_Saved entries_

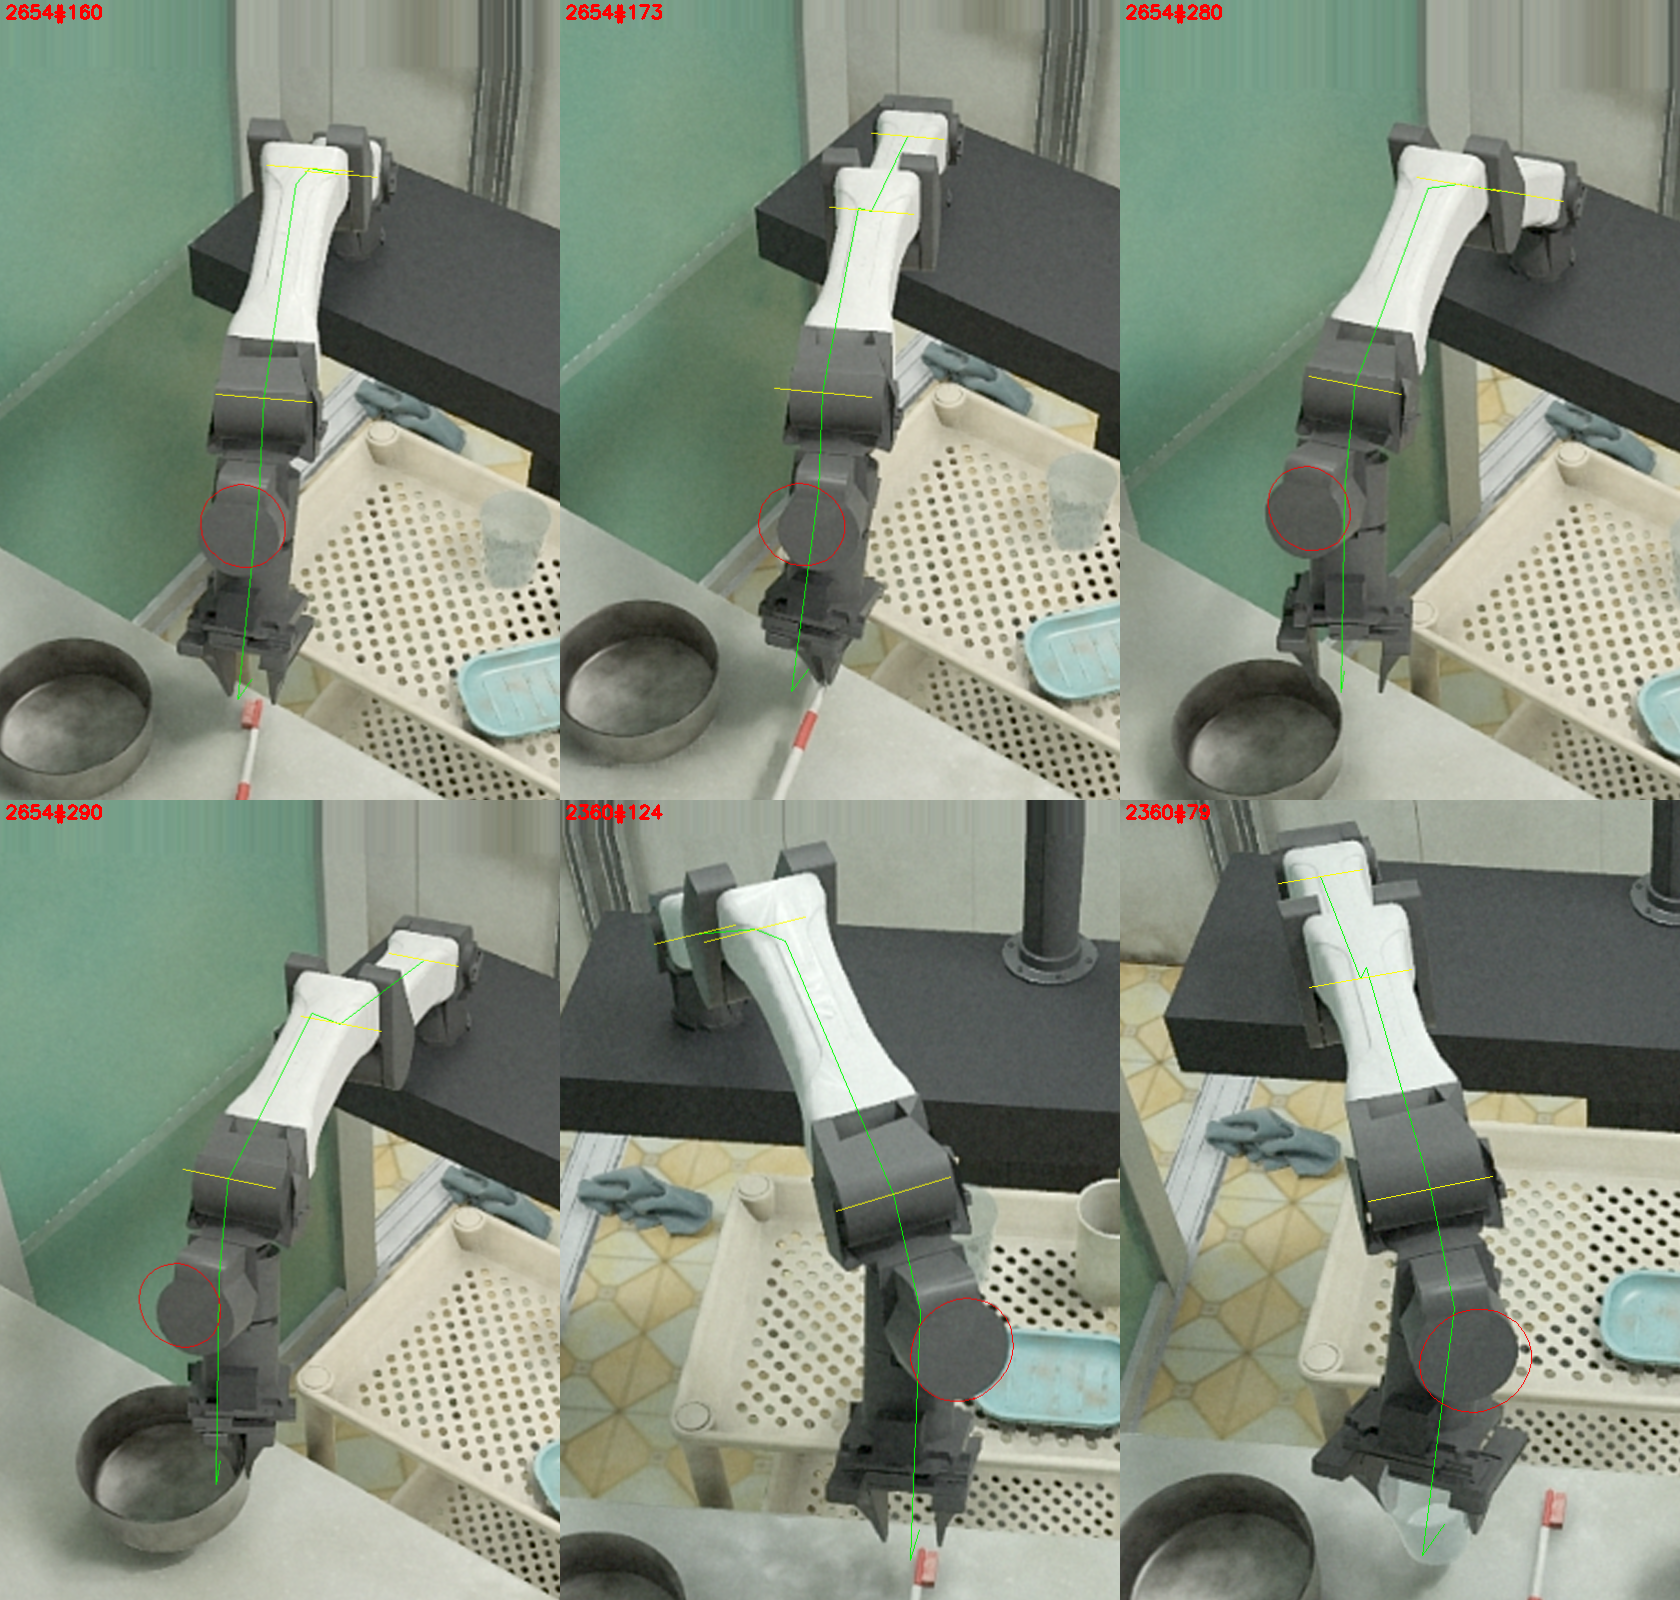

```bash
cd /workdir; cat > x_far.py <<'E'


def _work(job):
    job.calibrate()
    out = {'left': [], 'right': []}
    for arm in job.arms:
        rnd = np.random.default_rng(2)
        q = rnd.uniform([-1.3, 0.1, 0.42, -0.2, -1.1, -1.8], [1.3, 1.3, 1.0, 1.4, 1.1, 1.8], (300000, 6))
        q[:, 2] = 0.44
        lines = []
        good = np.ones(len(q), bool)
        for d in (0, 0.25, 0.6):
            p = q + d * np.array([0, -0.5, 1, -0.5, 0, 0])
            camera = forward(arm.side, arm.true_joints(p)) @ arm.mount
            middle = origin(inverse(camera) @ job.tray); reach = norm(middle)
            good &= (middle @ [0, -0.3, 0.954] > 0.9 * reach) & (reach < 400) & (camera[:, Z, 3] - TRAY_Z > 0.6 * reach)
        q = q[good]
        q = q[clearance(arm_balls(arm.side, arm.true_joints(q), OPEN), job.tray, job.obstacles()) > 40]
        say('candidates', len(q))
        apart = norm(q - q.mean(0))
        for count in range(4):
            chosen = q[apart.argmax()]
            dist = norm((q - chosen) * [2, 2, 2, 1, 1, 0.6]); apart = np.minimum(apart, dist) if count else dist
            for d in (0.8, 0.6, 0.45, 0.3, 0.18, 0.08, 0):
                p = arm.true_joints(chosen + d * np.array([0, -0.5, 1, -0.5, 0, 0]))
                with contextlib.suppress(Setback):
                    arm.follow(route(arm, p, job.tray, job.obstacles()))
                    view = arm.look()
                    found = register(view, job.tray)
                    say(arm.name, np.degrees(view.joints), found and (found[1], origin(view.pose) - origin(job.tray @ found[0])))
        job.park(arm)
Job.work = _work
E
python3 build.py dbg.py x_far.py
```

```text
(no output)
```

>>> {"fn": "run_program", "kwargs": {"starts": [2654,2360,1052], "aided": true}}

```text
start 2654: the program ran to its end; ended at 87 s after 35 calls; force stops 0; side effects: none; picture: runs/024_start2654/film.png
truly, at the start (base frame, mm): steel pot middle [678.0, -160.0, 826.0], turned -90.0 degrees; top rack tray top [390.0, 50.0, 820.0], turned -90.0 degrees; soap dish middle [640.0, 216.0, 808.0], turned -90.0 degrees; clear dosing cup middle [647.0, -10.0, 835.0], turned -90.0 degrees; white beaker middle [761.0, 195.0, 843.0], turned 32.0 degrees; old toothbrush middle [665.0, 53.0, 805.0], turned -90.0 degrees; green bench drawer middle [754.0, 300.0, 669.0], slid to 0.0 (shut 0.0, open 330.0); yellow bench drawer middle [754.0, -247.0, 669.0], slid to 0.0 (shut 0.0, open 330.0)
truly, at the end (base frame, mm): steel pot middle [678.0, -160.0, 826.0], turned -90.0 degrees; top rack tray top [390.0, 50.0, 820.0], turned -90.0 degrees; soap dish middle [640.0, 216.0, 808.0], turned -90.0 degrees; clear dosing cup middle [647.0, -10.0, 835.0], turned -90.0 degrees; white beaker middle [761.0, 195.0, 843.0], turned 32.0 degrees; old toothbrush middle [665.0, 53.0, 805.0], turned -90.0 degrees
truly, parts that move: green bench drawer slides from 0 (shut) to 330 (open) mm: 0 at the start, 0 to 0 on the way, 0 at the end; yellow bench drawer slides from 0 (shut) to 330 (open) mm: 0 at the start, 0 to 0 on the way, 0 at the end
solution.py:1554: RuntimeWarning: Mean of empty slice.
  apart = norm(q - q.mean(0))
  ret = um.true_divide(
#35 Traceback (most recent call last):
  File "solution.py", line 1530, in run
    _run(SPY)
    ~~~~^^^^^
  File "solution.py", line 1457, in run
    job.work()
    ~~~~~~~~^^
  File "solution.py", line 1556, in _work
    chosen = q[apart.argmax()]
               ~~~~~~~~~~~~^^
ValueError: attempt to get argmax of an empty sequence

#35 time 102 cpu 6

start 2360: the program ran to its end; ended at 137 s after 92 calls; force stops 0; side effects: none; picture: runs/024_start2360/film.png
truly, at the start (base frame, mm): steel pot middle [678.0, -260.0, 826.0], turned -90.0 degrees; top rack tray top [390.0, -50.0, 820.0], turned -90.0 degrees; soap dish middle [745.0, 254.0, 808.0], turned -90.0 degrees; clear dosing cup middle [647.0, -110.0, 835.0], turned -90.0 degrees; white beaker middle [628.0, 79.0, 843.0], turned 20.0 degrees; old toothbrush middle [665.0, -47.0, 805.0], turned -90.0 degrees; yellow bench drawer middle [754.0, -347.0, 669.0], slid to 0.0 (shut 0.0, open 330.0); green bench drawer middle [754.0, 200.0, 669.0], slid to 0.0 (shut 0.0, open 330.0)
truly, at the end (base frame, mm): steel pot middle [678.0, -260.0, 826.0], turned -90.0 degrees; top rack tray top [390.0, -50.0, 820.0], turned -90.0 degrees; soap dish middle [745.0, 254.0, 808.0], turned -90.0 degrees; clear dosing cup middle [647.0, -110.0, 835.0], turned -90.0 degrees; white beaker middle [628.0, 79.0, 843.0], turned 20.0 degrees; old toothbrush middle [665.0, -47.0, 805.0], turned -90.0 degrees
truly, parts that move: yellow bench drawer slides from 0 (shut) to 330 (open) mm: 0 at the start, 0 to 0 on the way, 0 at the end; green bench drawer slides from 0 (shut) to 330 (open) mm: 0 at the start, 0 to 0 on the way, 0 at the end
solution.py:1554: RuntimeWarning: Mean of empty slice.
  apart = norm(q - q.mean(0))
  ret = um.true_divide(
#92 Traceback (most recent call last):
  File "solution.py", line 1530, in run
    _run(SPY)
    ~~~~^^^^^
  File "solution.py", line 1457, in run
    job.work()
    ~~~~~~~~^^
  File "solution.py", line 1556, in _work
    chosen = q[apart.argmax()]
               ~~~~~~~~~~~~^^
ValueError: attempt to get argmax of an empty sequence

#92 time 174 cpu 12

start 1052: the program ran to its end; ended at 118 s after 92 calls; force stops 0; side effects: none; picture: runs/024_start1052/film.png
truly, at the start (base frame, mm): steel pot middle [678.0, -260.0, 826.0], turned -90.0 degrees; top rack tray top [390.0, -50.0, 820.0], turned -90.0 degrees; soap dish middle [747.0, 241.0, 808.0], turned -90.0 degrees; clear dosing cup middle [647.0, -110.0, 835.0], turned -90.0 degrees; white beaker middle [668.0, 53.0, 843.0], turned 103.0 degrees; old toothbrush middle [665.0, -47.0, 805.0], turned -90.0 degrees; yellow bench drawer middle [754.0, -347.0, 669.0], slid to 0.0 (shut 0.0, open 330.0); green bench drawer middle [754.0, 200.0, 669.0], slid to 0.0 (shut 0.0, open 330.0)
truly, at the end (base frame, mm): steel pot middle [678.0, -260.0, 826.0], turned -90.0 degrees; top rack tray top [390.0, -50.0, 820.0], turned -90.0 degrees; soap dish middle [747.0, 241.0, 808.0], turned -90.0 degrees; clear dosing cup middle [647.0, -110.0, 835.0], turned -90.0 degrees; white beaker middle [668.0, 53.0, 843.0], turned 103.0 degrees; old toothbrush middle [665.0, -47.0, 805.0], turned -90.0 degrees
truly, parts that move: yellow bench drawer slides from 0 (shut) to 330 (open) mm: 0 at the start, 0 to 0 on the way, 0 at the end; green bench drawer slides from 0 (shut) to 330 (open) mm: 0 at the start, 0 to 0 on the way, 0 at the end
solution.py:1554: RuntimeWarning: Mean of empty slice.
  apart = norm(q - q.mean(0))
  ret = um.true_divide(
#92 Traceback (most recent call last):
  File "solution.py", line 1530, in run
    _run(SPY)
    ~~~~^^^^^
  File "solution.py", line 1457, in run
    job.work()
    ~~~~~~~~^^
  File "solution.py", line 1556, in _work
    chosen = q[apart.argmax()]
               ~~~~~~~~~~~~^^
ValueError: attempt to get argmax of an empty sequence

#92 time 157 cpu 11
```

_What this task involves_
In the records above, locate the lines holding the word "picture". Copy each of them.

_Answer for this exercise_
start 2654: the program ran to its end; ended at 87 s after 35 calls; force stops 0; side effects: none; picture: runs/024_start2654/film.png
start 2360: the program ran to its end; ended at 137 s after 92 calls; force stops 0; side effects: none; picture: runs/024_start2360/film.png
start 1052: the program ran to its end; ended at 118 s after 92 calls; force stops 0; side effects: none; picture: runs/024_start1052/film.png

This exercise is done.